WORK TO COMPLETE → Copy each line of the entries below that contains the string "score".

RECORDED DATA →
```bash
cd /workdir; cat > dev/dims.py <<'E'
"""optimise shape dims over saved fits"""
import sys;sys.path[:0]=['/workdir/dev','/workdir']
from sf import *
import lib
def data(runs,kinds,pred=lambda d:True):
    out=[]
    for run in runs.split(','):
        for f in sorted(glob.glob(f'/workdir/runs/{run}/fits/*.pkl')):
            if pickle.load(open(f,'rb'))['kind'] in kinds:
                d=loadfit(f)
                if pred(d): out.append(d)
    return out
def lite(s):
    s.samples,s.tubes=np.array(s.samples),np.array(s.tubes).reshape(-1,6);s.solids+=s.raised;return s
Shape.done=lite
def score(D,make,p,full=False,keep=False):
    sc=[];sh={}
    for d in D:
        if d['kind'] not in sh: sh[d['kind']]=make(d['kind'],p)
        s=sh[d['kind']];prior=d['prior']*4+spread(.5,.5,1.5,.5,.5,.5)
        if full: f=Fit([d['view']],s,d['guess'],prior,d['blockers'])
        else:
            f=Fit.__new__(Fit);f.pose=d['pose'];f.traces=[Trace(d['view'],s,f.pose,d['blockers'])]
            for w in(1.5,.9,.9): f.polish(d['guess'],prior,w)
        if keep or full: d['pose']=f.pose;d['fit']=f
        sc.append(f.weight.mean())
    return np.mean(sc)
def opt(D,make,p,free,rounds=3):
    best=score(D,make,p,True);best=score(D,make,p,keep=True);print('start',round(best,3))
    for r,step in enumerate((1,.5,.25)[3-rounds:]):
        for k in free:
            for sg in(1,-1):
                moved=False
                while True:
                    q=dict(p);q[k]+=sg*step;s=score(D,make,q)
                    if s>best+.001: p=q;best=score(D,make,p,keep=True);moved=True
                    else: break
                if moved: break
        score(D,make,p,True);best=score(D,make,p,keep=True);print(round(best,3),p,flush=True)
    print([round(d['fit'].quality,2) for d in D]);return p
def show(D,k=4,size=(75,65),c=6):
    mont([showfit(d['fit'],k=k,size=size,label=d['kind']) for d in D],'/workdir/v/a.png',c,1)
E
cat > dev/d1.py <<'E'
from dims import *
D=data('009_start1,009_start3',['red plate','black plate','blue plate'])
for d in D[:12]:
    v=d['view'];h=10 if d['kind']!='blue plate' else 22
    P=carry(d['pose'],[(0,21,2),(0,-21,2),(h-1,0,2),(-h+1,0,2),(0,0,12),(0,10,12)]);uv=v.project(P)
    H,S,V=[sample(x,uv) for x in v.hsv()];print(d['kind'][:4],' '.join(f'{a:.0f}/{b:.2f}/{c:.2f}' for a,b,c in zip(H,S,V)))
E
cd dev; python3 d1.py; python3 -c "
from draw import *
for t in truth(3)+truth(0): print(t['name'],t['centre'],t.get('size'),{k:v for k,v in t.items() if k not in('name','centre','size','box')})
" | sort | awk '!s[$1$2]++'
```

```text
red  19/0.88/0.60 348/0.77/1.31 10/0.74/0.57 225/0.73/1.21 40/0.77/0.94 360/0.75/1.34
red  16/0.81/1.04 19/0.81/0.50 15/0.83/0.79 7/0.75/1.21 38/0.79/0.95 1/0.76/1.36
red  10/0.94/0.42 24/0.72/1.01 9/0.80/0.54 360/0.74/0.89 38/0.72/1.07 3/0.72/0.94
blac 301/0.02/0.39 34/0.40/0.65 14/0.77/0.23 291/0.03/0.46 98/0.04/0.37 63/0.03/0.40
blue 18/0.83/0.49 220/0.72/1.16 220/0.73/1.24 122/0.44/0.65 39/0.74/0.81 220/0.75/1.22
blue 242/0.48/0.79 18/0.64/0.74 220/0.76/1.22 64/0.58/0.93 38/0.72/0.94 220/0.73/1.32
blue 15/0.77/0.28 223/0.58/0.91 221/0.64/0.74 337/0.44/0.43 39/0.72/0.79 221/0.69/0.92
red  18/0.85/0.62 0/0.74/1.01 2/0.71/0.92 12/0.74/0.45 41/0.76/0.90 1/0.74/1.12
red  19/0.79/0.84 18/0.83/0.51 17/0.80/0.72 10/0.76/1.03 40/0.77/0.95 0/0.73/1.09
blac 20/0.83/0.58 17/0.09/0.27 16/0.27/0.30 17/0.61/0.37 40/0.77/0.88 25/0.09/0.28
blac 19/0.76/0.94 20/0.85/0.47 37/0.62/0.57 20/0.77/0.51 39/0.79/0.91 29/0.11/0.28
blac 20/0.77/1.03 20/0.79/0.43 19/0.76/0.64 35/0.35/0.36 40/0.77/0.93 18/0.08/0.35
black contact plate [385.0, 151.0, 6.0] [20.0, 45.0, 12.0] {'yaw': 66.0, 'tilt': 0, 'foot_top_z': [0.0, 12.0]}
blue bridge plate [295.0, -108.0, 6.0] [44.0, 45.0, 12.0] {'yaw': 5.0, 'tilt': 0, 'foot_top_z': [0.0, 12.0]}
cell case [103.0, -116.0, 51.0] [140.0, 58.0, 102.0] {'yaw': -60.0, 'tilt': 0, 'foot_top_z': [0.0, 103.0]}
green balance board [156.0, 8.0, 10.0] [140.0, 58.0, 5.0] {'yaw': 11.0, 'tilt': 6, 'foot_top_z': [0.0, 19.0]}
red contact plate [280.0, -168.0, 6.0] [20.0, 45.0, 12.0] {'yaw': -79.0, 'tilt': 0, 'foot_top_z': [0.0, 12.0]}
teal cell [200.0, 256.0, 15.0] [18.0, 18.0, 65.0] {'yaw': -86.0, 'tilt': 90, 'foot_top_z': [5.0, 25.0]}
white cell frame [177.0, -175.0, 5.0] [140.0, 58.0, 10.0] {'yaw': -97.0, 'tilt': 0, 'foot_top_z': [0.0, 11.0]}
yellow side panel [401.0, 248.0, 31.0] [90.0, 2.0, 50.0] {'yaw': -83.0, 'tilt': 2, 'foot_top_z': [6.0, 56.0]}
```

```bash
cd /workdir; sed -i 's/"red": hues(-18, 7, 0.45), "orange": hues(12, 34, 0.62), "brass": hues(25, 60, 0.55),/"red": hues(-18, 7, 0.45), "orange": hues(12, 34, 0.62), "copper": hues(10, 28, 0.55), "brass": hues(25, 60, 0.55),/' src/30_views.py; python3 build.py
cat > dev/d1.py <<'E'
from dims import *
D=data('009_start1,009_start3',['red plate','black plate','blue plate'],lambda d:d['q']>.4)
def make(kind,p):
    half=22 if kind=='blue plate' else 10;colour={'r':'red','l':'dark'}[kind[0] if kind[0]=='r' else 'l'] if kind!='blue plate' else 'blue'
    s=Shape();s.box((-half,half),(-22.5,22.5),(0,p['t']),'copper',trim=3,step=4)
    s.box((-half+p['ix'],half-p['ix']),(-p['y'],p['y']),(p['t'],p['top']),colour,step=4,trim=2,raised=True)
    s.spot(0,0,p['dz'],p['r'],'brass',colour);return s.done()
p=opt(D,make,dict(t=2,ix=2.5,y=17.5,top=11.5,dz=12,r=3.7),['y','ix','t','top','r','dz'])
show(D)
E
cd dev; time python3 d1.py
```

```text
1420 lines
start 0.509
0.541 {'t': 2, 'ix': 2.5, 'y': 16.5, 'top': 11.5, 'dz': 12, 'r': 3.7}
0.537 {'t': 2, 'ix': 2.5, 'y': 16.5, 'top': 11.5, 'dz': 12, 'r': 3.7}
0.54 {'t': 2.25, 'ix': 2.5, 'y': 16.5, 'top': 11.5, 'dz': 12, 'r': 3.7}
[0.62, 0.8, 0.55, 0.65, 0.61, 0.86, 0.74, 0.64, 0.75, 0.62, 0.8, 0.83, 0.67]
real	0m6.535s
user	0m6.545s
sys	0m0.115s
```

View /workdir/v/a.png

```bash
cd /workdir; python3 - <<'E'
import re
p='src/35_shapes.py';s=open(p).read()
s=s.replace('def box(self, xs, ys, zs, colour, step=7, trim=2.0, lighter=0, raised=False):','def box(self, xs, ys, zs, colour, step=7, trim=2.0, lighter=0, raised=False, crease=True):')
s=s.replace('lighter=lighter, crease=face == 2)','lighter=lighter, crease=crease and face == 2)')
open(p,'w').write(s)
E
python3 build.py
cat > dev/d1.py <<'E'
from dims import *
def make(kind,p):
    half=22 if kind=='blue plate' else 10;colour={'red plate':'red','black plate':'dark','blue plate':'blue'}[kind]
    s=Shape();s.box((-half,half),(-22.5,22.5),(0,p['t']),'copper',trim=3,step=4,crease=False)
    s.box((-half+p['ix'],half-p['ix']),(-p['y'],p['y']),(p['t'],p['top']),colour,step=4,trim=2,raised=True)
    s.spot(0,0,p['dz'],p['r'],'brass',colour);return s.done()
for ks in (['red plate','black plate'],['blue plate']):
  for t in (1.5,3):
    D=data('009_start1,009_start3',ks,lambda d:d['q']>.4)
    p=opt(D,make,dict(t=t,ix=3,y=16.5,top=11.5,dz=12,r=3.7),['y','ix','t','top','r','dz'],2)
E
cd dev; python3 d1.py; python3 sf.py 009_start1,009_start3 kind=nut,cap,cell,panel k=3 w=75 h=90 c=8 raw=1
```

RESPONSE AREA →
def score(D,make,p,full=False,keep=False):
    best=score(D,make,p,True);best=score(D,make,p,keep=True);print('start',round(best,3))
                    q=dict(p);q[k]+=sg*step;s=score(D,make,q)
                    if s>best+.001: p=q;best=score(D,make,p,keep=True);moved=True
        score(D,make,p,True);best=score(D,make,p,keep=True);print(round(best,3),p,flush=True)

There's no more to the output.